在各起义部队向楚望台集结的同时,吴兆麟、熊秉坤已率起义部队向湖广总督署(今武昌造船厂)内,发起迸攻,战斗进行得很艰苦,不克而返。南湖炮队入城,楚望台、蛇山等处的炮击开始以后,战局出现转机。新军各标营更多的士兵起义响应,营以上军官绝大多数见势不妙,保命离营,此刻,湖广总督瑞澂、第八镇统制兼防营提督张彪、督办公所总办铁忠命令所属各部队长官制止内部响应并组织可靠兵力保卫督署,全剿起义士兵,致使进攻督署之战,连连受阻。受挫以后,起义军再次组织兵力进攻督署。且兵分三路,在大街小巷展开血战。由于天黑又雨,目标能见度低,炮屡发不中,于是有人冒死冲往督署附近纵火,以火光为标志,提高炮击的命中率。接着,督署签押房被击中。瑞澂和铁忠,见大势已去,慌忙中打破署院后墙逃往长江的一艘兵舰上。张彪仍在其司令部(第八镇司令部在督署附近)顽抗。起义军经过三次进攻,终于在炮队的密切配合下于天明前攻克了总督署及第八镇司令部。张彪在其司令部被攻克前逃往汉口。随后起义军所向披靡,藩台衙门很快亦被起义军占领。

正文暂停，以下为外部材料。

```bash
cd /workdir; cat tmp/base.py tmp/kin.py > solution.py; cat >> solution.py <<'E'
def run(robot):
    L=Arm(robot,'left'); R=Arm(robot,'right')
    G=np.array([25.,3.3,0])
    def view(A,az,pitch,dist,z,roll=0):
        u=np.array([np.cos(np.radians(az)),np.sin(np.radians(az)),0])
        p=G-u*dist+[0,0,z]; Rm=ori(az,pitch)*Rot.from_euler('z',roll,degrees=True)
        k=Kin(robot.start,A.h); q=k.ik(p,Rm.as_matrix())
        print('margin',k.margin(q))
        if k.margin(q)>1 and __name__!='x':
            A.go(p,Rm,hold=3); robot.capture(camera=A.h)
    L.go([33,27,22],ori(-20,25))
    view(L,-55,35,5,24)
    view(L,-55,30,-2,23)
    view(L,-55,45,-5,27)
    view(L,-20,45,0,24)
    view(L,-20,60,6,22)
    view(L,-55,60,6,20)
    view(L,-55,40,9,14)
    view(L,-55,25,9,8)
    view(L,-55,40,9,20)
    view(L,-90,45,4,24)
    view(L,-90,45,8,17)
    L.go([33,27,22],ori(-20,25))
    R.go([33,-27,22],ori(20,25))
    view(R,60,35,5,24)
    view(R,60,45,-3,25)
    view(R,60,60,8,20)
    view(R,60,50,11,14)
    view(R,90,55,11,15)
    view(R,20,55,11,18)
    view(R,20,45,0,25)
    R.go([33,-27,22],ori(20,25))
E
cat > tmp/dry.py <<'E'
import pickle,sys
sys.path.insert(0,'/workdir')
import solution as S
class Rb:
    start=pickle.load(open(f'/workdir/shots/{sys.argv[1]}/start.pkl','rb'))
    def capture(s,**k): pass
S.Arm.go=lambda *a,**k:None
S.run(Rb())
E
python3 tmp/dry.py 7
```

经过一夜浴血鏖战,到10月11日上午,武昌全城光复。九角十八星革命军旗帜武昌城头上高高飘扬。次日,起义军又收复了汉口和汉阳,武汉三镇全在革命军掌握之中了。
武昌起义时,孙中山远在美洲,黄兴在香港,宋教仁在上海。在汉口的孙武和逃了武昌的蒋翊也失去联络。革命党人错误地认为,军政府的首脑应由社会上有“资望”的人出任,才能号召群众。这样,旧军官黎元洪被推举为湖北军政府都督,立宪党人汤化龙作了民政部长。
黎元洪毕业于北洋水师学堂,甲午中日战争以后随德国教官训练湖北新军,后升任湖北新军21混杨协统领。他一贯仇视革命党人的活动,武昌起义的当晚,还亲手杀害两个革命士兵。当推举他任都督时,他竟喊道:“莫害我!”起义士兵举枪逼他上任,黎元洪无奈,被迫就职。武昌起义以后,各省纷纷响应。武昌起义枪声一停,湖北军政府即于11日在武昌宣告成立。湖北军政府成立后,立即宣布废除清朝“宣统”年号,改国号为中华民国;又公布了《中华民国鄂州约法》,规定主权属于人民。资产阶级共和国的理想在中国第一次用法律形式固定下来。
武昌起义的胜利,引起了帝国主义和清王朝的极大震恐。帝国主义各国迫于革命形势,不得不宣布“严守中立”,同时又派军舰集结武汉江面,作武装干涉的准备。清廷则于10月12日派陆军大臣荫昌率北洋新军两镇南下进攻革命军,爆发了阳(汉阳)夏(夏口,今汉口)战争。11月1日汉口失陷。3日,由上海赶来武昌不久的同盟会领袖黄兴受命为战时总司令,16日率部偷渡汉水,反攻汉口未克,次日退守汉阳。21日清军进攻汉阳,黄兴率革命军奋勇抵抗,终因寡不敌众,27日汉阳又告陷落。历时一个多月的阳夏战争结束。革命军维持住与清军隔江对峙的局面。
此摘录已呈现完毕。